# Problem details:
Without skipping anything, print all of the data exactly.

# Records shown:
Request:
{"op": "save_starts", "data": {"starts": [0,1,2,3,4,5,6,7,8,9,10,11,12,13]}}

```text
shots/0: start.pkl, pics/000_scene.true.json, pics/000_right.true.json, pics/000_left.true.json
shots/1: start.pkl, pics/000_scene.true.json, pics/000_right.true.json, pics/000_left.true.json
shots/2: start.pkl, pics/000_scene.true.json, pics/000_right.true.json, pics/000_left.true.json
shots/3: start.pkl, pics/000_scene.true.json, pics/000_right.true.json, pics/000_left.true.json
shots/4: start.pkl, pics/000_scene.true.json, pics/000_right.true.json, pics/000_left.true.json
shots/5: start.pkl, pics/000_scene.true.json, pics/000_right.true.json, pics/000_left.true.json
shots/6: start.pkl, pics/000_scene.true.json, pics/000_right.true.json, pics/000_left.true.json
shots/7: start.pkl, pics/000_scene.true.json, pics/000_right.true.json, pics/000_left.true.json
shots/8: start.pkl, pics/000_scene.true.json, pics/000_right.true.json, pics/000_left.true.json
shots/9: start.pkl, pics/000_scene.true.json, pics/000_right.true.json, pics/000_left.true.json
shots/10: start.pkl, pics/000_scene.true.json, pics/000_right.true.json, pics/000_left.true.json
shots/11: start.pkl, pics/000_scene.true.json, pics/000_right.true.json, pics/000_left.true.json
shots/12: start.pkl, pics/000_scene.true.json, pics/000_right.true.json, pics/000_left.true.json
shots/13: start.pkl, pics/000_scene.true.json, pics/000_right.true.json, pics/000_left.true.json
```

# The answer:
Request:
{"op": "save_starts", "data": {"starts": [0,1,2,3,4,5,6,7,8,9,10,11,12,13]}}

```text
shots/0: start.pkl, pics/000_scene.true.json, pics/000_right.true.json, pics/000_left.true.json
shots/1: start.pkl, pics/000_scene.true.json, pics/000_right.true.json, pics/000_left.true.json
shots/2: start.pkl, pics/000_scene.true.json, pics/000_right.true.json, pics/000_left.true.json
shots/3: start.pkl, pics/000_scene.true.json, pics/000_right.true.json, pics/000_left.true.json
shots/4: start.pkl, pics/000_scene.true.json, pics/000_right.true.json, pics/000_left.true.json
shots/5: start.pkl, pics/000_scene.true.json, pics/000_right.true.json, pics/000_left.true.json
shots/6: start.pkl, pics/000_scene.true.json, pics/000_right.true.json, pics/000_left.true.json
shots/7: start.pkl, pics/000_scene.true.json, pics/000_right.true.json, pics/000_left.true.json
shots/8: start.pkl, pics/000_scene.true.json, pics/000_right.true.json, pics/000_left.true.json
shots/9: start.pkl, pics/000_scene.true.json, pics/000_right.true.json, pics/000_left.true.json
shots/10: start.pkl, pics/000_scene.true.json, pics/000_right.true.json, pics/000_left.true.json
shots/11: start.pkl, pics/000_scene.true.json, pics/000_right.true.json, pics/000_left.true.json
shots/12: start.pkl, pics/000_scene.true.json, pics/000_right.true.json, pics/000_left.true.json
shots/13: start.pkl, pics/000_scene.true.json, pics/000_right.true.json, pics/000_left.true.json
```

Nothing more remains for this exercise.